Had to remove it. Apologies.

Man...I can't believe I forgot this. Cats and dogs are real life savers. They will let you know every time if you are low or high. That is a fact. And usually they're much easier to get along with. I never knew a cat or dog who didn't bond in this way. They all did in my life. Just don't lock the bedroom door, I would suggest. Let them in; they'll stand on your head the minute your blood sugar drops.

I've never lived alone, but I dream of it occasionally when things are getting crazy round here. (; (Don't tell my family!)

But, what occasionally worries me is when my husband travels for business and I'm home alone w/ my son. Knock on wood, I've never been unconscious from a low since I was 5 or 6 years old. But, in the back of my mind, it sometimes makes me worried that he'd be left alone if I had a problem. But, it's not enough to make me try to stop us from living the life of a "normal" family, whatever THAT is!

Good idea to set a middle of the night alarm! (If one of you could call me to make sure I actually got up it would be a help though, lol).

Sorry to be tardy to the party. I will be living alone starting Saturday. Right now I live with a roommate who is an ignorant and lazy stoner, so I might as well be living alone. I've tried to explain diabetes to him but I feel like I'd have a better chance conveying the information to an inanimate object.

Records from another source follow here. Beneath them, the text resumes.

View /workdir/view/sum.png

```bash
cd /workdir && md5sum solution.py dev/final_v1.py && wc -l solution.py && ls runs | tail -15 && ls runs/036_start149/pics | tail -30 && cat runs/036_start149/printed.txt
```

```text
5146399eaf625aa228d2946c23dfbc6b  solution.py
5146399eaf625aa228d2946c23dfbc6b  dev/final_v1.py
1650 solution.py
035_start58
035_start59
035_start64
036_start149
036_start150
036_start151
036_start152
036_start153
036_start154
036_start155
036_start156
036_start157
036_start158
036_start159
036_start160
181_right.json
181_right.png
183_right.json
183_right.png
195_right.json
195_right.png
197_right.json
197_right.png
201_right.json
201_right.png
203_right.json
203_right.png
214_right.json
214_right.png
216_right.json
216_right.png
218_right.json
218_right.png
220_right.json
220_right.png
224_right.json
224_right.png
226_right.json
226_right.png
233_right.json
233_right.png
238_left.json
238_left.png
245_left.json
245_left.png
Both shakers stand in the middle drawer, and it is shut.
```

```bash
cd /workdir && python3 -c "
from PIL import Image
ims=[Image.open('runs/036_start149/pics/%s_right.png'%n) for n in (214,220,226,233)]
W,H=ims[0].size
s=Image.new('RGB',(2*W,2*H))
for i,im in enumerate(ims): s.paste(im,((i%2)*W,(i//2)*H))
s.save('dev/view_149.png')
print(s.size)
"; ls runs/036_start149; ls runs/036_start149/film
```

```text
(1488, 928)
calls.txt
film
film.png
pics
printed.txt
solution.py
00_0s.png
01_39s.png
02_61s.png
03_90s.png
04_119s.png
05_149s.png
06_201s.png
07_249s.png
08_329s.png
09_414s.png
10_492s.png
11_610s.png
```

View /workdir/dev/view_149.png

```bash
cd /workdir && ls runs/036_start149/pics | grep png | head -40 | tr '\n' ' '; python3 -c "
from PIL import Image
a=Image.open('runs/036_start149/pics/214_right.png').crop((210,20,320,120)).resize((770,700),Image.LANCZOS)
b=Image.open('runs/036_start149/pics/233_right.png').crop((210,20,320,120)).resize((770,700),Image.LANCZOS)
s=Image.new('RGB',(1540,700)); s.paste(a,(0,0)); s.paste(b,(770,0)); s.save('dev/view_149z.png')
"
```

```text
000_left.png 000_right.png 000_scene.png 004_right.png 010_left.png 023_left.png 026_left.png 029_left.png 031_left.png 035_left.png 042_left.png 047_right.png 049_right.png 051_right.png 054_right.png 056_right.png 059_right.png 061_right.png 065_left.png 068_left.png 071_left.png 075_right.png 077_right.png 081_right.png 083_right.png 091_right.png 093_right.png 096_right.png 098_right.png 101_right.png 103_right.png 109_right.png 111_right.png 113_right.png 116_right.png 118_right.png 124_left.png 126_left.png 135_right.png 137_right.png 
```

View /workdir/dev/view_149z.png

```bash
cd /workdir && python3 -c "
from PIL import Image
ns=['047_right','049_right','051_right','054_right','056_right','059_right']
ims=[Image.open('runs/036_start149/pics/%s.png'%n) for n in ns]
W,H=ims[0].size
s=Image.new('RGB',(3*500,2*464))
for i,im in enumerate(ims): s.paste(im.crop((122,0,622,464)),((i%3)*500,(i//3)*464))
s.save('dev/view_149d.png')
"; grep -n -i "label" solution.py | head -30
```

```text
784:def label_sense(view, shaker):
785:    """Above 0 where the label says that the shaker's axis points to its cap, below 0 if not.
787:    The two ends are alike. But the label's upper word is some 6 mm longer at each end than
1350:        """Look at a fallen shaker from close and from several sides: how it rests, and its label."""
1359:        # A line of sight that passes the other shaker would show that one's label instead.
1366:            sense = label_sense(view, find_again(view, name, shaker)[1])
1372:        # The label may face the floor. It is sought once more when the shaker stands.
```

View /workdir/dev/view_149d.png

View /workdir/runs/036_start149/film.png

I'm moving to a condo in downtown Baltimore. I'm not really nervous about living alone or taking care of myself. I don't think I'll ever pass out from being hypo since I've been as low as 19 and haven't gone unconscious. I think I take pretty good care of myself too...never had an A1C greater than 6.8 and am active enough and eager to actually be able to cook.

I travel alone often for work and I haven't had any issues...I had one experience in Boston where the insulin I brought did not last the week I was there so I needed to go to Walgreens or CVS to get an emergency Rx filled.

 

I've lived and travelled alone and never once did I worry about anything.... maybe I should have been?  I flew to Spain by myself my jr year in college to meet my boyfriend and had to stay in a hotel for two nights by myself before he got there... I remember being worried about being bored or lonely, but not about my diabetes... huh.

Like most others in this post, I've never had a low where I go unconscious or been unable to take care of myself.... KNOCK ON WOOD!

 

I haven't lived alone in many years, but do travel alone pretty frequently for work.  I try to make contact with people some someone will be expecting me at some point every day to either show up or call them, but there are plenty of times when that just isn't possible.  I've never really been concerned about traveling alone - just make sure you're being safe, and as long as you're generally under good control most people should be able to handle it just fine.

So, reading this thread has made me feel a little better.  I felt kind of silly when I was filling out a portion of my son's application to dance camp this summer (six weeks of living in a dorm 4 hours from home) and wrote on the form that because of his type 1, he HAD to have a roommate (sometimes the odd person here and there will end up in a single).  He's only been at the diabetes thing for a year (almost) and will be doing at least six hours of dancing every day, so I didn't want him crashing and there being no chance of a roommate finding him.  He's sixteen and feels rather invincible right now.  Fortunately, it looks like he'll be rooming with his best friend, a sweet guy who is in touch with my son's diabetes.  Yay!